At last, The Farmer's Daughter makes its US premiere on Blu-ray courtesy of Kino Lorber's subsidiary, Studio Classics, on this MPEG-4 AVC-encoded BD-25. (For years, I just waited for an official DVD release.) The 1.33:1 presentation appears sourced from a 2K restoration and looks solid all the way thru. Cinematographer Milton Krasner captures many picture-postcard images. He lenses wide and spacious areas in the palatial Morley home (see Screenshot #s 4 and 10). Grayscale, black levels, and overall detail each rate very good. Occasionally, the image displays some white specks (see towards the left corner of #3). They are a frequent occurrence in the penultimate reel. There's often a trail of grain scattered across the center of the frame that makes the image flicker somewhat. In other words, the grain structure isn't the most stable. For a film that's over seventy years old, Kino has done a commendable job with what they've had to work with. The feature carries a mean video bitrate of 25150 kbps.

Kino has accommodated the 97-minute feature with eight chapter markers.


The Farmer's Daughter Blu-ray Movie, Audio Quality  4.0 of 5

Kino supplies the movie's original monaural as a DTS-HD Master Audio Dual Mono (1560 kbps, 16-bit). While the authoring and encode are merely average, the sound track sounds fairly clean. Spoken words are mainly intelligible and source-related limitations don't drown them out. Composer Leigh Harline's score sounds like one written for a melodrama and it's instrumentation is warmly rendered on this recording. Overall, the master is in very fine condition.

Optional English SDH are available.


The Farmer's Daughter Blu-ray Movie, Special Features and Extras  2.0 of 5

  • Audio Commentary by Film Historian Lee Gambin - Gambin's track gets off on the wrong foot with the historian uttering a plethora of vocalized pauses. He isn't scripted verbatim and I feared that he didn't have his notes by his side but once he gets more into the film and its participants, the commentary picks up a lot of momentum. It frequently is not screen-specific as he delivers a wealth of info and anecdotes about the stars, especially Loretta Young (who he could write a biography about). Gambin is particularly knowledgeable about what occurred in her real-life affairs. In English, not subtitled.
  • Theatrical Trailer - a so-so copy of the original theatrical trailer for The Farmer's Daughter.
  • Bonus Trailers - a slew of other trailers for Old Hollywood titles.

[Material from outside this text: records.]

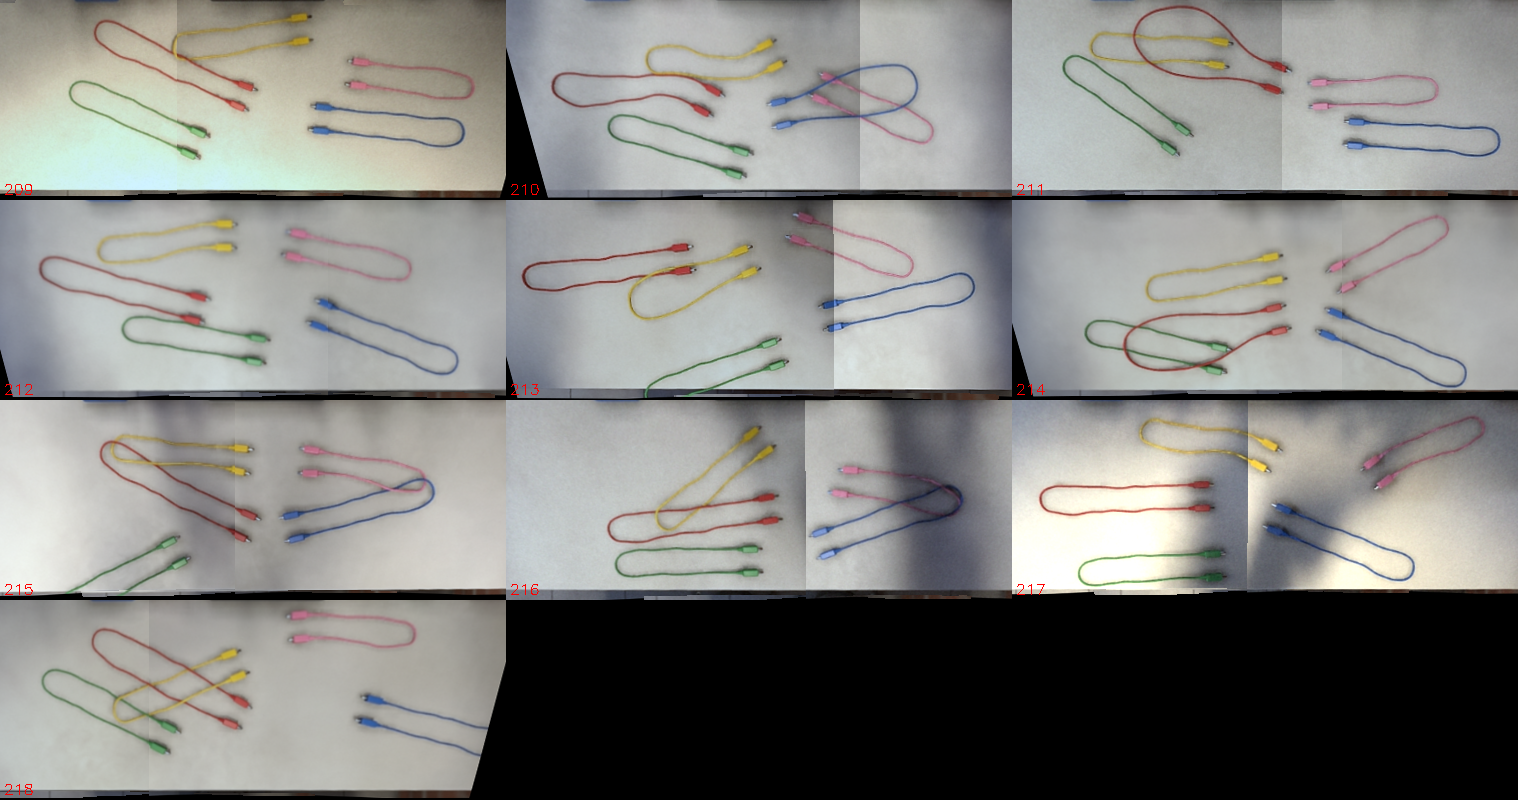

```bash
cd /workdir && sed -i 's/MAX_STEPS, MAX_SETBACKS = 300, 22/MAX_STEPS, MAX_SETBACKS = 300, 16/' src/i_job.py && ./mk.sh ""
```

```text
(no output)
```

The Farmer's Daughter Blu-ray Movie, Overall Score and Recommendation  4.0 of 5

I had only seen The Farmer's Daughter aired on Turner Classic so I was very pleased when Kino announced it would bring it to Blu-ray. The transfer has its share of blemishes but upon screening it twice, the picture is still very watchable. Lee Gambin's commentary is slow to get going but once it does, he packs a lot of good material over an hour and a half. This is a classy Hollywood production that will appeal to fans of Capra's State of the Union (1948), Ford's The Last Hurrah (1958), and Reiner's The American President (1995). Also, fans of Young and Cotten should definitely add it to their collections. A VERY SOLID RECOMMENDATION for this long-awaited Blu-ray.